9fans archive / 2001 / 01 / 536 /    prev next

From: Mike Haertel <mike@duc...>
Subject: Re: [9fans] 9P2000
Date: Wed, 31 Jan 2001 09:46:35 -0800 (PST)

>Aren't there two issues here?  One is resynchronizing
>the message stream, so that both sides agree on the 
>message boundaries.  The other is resynchronizing 
>the 9P conversation state, so that both sides agree
>on which tags and fids are in use and what they mean.

Yes.

>Something (an underlying transport protocol, say) needs
>to provide the first capability, but without the second
>you're still hosed.  In an IP environment, you can drop
>and redial the connection,

Yes, in an IP environment, the connection gets closed, and the
other end of the conversation detects that *independently of
the 9P byte stream*, when attempting to read or write the connection
returns some kind of "EOF" indication.

>but if you've got a hard-wired
>link, you need an explicit restart within the protocol,
>hence Tsession, no?

Nope.  Because we've already established that in a a hard-wired
environment 9P cannot reliably be the lowest level protocol.

Therefore, we know we already NEED a lower level below 9P,
just to delimit message boundaries.  Why not just make that
lower level also know how to "return EOF"?

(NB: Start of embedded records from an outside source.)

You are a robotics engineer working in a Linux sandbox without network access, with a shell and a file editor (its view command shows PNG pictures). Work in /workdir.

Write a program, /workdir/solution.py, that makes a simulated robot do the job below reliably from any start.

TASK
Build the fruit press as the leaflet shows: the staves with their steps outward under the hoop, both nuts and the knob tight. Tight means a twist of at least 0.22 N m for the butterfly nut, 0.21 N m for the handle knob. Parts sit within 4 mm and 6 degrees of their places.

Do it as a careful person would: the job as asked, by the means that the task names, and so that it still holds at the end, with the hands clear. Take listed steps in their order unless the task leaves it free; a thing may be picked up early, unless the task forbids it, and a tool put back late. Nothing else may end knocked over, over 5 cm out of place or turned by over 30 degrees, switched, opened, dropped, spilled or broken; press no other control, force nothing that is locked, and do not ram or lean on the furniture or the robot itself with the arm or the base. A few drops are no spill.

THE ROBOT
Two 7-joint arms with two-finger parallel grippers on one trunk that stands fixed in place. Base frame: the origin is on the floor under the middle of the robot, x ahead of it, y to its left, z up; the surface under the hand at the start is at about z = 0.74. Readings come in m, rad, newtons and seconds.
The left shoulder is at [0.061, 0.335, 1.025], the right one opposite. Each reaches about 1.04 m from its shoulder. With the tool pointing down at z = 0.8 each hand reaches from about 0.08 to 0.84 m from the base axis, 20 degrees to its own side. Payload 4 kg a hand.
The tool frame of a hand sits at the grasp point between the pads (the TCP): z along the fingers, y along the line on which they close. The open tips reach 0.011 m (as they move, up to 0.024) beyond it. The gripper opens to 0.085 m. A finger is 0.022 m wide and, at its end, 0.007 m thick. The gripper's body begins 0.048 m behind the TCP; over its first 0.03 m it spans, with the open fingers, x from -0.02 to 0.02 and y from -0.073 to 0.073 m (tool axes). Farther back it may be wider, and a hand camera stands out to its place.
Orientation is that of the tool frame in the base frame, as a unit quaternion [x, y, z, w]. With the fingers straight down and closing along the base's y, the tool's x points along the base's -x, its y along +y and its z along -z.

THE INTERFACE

Then, to the higher 9P level, the hard wired link would look
*just like* and IP connection.  So the higher level would have
only one execution environment to cope with, instead of two
subtly different ones.

Let
	A = total_complexity_of(9P + Tsession abort and ~0 tags)
	B = total_complexity_of(encapsulation layer that doesn't "return EOF")
	C = total_complexity_of(9P with those features removed)
	D = total_complexity_of(encapsulation layer that does return EOF)

My argument is simply that

	A + B > C + D

But, if you guys aren't comfortable with this, I guess it's
not worth arguing about further.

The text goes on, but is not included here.